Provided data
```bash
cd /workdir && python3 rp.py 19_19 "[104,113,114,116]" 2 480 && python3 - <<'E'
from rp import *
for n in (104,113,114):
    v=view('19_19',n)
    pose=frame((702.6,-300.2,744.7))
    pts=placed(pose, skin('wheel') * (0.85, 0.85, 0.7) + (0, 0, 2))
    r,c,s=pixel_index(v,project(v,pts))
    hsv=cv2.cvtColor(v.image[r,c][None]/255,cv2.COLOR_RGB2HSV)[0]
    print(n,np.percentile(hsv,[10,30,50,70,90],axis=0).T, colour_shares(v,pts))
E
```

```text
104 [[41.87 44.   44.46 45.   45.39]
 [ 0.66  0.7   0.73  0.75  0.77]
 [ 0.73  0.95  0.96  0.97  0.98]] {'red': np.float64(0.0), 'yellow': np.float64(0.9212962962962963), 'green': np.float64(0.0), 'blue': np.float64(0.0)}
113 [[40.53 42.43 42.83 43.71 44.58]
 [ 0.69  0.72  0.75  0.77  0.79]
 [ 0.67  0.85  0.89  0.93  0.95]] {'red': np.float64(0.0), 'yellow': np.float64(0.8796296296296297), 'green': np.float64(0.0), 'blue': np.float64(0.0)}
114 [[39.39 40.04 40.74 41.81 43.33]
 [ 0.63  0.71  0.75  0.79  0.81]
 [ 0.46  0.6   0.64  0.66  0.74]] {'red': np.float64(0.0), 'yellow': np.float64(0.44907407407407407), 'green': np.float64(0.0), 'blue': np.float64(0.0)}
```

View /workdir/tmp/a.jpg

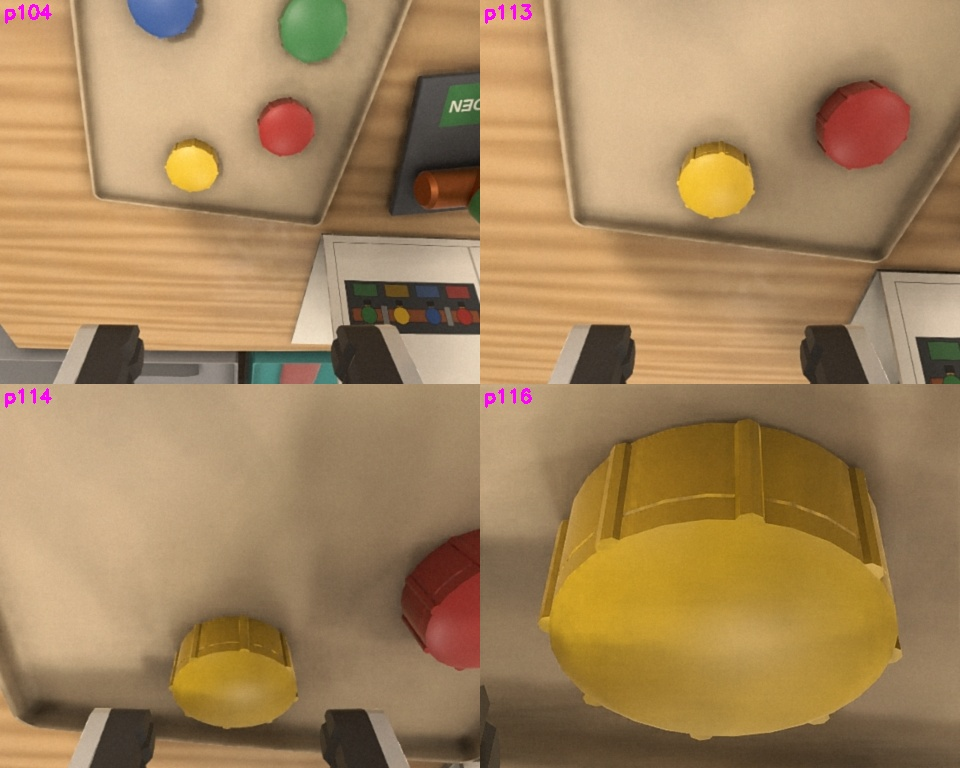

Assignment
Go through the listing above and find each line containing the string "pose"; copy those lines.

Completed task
    pose=frame((702.6,-300.2,744.7))
    pts=placed(pose, skin('wheel') * (0.85, 0.85, 0.7) + (0, 0, 2))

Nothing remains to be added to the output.